5. Le II de l'article 16 de la loi n° 2019-222 du 23 mars 2019 de programmation 2018-2022 et de réforme de la justice dispose que : " II. - Sauf engagement international contraire, tout acte public établi par une autorité étrangère et destiné à être produit en France doit être légalisé pour y produire effet. La légalisation est la formalité par laquelle est attestée la véracité de la signature, la qualité en laquelle le signataire de l'acte a agi et, le cas échéant, l'identité du sceau ou timbre dont cet acte est revêtu. Un décret en Conseil d'Etat précise les actes publics concernés par le présent II et fixe les modalités de la légalisation ". Aux termes de l'article 3 du décret n° 2020-1370 du 10 novembre 2020 relatif à la légalisation des actes publics établis par une autorité étrangère : " I. - L'ambassadeur ou le chef de poste consulaire français peut légaliser : 1° Les actes publics émis par les autorités de son Etat de résidence, légalisés le cas échéant par l'autorité compétente de cet Etat ;() ". Aux termes de l'article 4 du même décret : " Par dérogation au 1° du I de l'article 3, peuvent être produits en France ou devant un ambassadeur ou chef de poste consulaire français :1° Les actes publics émis par les autorités de l'Etat de résidence dans des conditions qui ne permettent manifestement pas à l'ambassadeur ou au chef de poste consulaire français d'en assurer la légalisation, sous réserve que ces actes aient été légalisés par l'ambassadeur ou le chef de poste consulaire de cet Etat en résidence en France. Le ministre des affaires étrangères rend publique la liste des Etats concernés ;(). ".

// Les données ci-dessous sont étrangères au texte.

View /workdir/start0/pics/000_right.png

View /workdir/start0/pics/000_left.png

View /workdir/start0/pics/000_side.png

6. Il résulte de l'ensemble de ces dispositions que la force probante d'un acte d'état civil établi à l'étranger qu'il ait fait l'objet d'une légalisation ou non peut être combattue par tout moyen susceptible d'établir que l'acte en cause est irrégulier, falsifié ou inexact. En cas de contestation par l'administration de la valeur probante d'un acte d'état civil établi à l'étranger, il appartient au juge administratif de former sa conviction au vu de l'ensemble des éléments produits par les parties.

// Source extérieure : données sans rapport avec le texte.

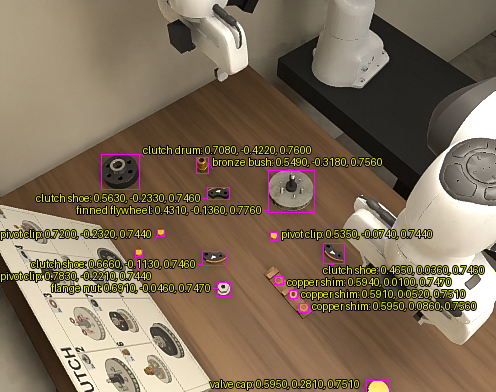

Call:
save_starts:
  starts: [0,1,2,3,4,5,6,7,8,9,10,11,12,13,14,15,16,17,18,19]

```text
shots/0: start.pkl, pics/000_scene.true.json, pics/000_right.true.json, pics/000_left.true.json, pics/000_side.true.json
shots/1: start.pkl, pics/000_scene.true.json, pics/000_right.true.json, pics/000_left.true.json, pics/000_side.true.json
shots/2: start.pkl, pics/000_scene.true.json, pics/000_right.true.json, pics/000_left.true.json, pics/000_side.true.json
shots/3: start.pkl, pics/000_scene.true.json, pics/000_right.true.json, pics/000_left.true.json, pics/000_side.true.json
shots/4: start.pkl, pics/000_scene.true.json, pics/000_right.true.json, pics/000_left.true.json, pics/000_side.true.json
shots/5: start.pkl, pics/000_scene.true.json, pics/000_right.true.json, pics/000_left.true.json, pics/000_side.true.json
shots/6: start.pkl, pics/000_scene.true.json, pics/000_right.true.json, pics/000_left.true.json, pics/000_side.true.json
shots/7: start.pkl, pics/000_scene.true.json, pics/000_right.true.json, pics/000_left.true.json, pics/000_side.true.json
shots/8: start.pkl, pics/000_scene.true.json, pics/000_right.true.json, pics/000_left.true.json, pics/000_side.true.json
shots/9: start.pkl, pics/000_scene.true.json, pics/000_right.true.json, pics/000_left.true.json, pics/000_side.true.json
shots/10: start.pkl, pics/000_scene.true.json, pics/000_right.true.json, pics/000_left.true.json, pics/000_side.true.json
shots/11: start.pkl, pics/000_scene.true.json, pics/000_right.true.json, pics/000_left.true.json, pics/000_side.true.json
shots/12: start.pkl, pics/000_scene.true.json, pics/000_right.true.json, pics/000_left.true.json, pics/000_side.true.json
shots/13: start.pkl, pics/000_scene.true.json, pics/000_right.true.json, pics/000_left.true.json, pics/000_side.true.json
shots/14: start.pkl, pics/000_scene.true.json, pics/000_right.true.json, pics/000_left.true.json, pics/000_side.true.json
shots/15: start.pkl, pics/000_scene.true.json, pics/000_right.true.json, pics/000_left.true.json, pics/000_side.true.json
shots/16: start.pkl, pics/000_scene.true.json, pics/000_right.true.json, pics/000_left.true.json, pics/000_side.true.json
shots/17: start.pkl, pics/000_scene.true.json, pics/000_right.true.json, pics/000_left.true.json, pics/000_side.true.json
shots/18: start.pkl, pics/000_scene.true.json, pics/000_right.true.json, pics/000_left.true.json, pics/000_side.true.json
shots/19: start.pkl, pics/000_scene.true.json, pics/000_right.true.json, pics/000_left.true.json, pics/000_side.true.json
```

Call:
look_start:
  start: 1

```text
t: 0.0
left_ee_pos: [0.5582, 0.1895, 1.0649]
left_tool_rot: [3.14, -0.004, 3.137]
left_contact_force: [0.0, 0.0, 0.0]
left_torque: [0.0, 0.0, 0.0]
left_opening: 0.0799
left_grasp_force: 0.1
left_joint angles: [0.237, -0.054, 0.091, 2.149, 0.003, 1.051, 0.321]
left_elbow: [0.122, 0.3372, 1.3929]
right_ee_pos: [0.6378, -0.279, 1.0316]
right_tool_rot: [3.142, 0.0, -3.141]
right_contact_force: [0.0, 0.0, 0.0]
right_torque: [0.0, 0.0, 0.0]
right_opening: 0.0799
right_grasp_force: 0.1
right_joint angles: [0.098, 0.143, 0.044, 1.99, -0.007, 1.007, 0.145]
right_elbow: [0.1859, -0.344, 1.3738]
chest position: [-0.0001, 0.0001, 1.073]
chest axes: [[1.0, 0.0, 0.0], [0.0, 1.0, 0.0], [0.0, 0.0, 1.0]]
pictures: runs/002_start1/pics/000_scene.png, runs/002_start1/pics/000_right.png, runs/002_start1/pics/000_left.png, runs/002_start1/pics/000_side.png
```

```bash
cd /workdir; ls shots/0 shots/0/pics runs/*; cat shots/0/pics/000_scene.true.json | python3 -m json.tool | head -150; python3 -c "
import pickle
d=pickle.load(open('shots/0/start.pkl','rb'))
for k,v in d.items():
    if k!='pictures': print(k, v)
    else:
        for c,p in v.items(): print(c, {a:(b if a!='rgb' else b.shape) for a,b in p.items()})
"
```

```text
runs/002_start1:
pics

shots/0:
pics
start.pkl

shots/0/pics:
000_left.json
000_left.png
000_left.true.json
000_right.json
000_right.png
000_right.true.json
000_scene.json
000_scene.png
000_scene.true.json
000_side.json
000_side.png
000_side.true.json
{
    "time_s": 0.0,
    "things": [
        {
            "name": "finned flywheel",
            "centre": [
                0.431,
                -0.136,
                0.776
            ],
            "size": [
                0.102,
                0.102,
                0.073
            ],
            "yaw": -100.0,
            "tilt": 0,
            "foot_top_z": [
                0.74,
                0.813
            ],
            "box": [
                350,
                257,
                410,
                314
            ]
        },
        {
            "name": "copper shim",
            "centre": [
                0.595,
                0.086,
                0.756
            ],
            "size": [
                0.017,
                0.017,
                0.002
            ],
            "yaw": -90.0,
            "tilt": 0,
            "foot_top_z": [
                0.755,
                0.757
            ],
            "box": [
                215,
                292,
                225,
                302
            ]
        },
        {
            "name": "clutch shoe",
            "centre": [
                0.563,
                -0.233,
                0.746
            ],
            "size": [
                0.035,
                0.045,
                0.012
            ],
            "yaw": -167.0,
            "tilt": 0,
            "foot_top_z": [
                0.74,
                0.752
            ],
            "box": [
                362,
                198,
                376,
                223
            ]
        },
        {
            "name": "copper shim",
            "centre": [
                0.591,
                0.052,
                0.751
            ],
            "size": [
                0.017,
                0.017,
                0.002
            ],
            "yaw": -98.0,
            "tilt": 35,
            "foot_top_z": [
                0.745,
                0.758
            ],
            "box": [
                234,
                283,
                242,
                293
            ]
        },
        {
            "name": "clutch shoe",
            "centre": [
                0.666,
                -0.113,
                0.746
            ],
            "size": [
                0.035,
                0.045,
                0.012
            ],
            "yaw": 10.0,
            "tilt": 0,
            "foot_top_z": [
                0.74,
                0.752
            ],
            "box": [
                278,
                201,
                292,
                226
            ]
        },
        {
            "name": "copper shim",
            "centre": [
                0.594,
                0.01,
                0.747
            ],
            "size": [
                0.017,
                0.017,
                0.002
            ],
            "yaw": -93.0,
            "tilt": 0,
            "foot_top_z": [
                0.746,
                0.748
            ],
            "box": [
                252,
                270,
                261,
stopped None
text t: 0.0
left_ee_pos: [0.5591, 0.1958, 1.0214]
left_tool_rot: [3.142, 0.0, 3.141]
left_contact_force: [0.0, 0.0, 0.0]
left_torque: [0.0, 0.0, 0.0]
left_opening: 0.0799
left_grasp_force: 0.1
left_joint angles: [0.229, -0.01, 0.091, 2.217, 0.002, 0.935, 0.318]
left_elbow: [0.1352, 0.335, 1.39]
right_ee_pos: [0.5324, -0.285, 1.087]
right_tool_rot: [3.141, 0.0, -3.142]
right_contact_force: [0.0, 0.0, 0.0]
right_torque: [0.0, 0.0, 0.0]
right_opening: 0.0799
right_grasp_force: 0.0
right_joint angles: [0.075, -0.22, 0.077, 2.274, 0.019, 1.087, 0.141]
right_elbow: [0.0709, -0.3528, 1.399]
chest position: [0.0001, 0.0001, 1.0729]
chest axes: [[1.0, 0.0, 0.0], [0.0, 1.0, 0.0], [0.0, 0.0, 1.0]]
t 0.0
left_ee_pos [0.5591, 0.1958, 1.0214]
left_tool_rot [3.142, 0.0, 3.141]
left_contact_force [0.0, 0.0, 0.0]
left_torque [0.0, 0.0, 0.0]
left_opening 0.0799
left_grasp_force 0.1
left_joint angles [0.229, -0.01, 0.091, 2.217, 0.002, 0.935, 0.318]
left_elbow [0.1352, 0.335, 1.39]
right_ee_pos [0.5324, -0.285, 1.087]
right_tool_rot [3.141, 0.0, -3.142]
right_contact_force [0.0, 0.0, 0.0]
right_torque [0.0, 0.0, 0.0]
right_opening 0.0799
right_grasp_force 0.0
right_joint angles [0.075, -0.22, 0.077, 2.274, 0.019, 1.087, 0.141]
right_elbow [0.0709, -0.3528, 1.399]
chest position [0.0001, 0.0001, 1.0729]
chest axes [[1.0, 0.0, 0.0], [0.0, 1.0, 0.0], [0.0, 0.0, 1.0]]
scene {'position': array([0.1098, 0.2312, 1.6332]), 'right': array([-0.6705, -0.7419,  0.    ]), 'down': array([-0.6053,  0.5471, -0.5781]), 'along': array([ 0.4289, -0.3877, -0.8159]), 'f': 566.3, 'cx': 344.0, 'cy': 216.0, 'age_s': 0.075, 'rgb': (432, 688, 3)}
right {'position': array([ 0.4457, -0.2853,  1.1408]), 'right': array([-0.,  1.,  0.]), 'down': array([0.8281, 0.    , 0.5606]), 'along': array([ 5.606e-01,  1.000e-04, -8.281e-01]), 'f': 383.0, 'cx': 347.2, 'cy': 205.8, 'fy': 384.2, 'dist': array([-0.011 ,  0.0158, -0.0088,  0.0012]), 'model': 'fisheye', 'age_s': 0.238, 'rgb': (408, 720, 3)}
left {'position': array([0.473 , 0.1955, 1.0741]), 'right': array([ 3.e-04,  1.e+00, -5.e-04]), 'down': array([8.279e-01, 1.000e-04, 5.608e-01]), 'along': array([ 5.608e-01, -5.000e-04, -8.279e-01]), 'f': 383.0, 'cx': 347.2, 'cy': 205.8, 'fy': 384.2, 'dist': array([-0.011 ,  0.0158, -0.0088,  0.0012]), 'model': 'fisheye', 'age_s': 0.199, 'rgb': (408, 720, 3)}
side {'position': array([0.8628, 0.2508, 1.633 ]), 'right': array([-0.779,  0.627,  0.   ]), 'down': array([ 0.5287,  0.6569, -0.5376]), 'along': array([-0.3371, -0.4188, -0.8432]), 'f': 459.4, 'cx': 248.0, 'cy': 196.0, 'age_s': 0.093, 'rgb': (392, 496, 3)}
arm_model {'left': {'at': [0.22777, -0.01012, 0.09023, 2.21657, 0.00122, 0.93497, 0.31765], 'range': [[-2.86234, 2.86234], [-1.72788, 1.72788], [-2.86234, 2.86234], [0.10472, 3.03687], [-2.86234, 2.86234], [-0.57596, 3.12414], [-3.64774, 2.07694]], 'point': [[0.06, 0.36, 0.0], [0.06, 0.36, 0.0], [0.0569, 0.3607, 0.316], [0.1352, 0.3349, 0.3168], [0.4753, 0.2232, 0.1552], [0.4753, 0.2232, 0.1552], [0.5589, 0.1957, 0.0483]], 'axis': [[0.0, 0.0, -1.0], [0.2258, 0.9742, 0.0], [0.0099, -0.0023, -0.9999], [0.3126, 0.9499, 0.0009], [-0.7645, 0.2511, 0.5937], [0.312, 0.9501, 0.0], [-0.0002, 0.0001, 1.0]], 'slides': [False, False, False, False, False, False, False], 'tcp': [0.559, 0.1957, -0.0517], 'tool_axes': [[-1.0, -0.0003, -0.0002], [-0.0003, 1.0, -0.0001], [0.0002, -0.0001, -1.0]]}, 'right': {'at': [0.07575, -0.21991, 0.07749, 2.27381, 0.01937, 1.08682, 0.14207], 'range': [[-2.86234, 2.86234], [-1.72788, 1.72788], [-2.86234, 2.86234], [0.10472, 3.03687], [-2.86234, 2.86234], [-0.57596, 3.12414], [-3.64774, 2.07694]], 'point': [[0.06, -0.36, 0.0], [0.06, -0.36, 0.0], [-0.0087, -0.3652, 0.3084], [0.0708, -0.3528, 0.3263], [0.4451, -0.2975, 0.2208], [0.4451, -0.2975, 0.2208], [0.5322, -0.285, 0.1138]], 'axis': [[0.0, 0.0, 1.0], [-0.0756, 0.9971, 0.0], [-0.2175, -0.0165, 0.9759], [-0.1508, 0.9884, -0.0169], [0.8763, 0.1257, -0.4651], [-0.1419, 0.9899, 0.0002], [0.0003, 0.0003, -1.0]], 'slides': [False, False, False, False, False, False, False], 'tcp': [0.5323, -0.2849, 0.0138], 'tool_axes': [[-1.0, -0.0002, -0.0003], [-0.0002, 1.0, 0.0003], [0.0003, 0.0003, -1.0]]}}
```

7. Pour juger qu'un acte d'état civil produit devant lui est dépourvu de force probante, qu'il soit irrégulier, falsifié ou inexact, le juge doit en conséquence se fonder sur tous les éléments versés au dossier dans le cadre de l'instruction du litige qui lui est soumis. Ce faisant, il lui appartient d'apprécier les conséquences à tirer de la production par l'étranger d'une carte consulaire ou d'un passeport dont l'authenticité est établie ou n'est pas contestée, sans qu'une force probante particulière puisse être attribuée ou refusée par principe à de tels documents.
8. M. A a produit à l'appui de sa demande de titre de séjour un jugement supplétif tenant lieu d'acte de naissance n° 3943/2017 et un extrait du registre de l'état civil de la commune de Ratoma, Conakry, portant transcription le 2 mars 2017 du jugement supplétif sous le numéro 806/en pour l'année en cours. Pour écarter ces documents au motif de leur caractère non authentique, le préfet de l'Aube s'est fondé sur un rapport d'examen technique documentaire de la direction zonale de la police aux frontières zone est du 23 mai 2017 qui rappelle que l'absence de normes particulières quant au support devant être utilisé pour les documents d'état civil guinéens empêche toute analyse de l'authenticité des supports documentaires. L'analyste en fraude documentaire souligne par ailleurs l'absence de légalisation des documents présentés et ajoute, s'agissant du jugement supplétif, que deux des cachets présents sur le timbre humide de 2 000 francs ne débordent pas sur le document. Il en déduit que ce timbre a été réutilisé ce qui invalide le document présenté. S'agissant du registre d'état civil, l'analyste précise enfin qu'en l'absence des mentions obligatoires en application de l'article 196 du code civil guinéen, il ne constitue pas un acte de naissance au regard de la législation guinéenne.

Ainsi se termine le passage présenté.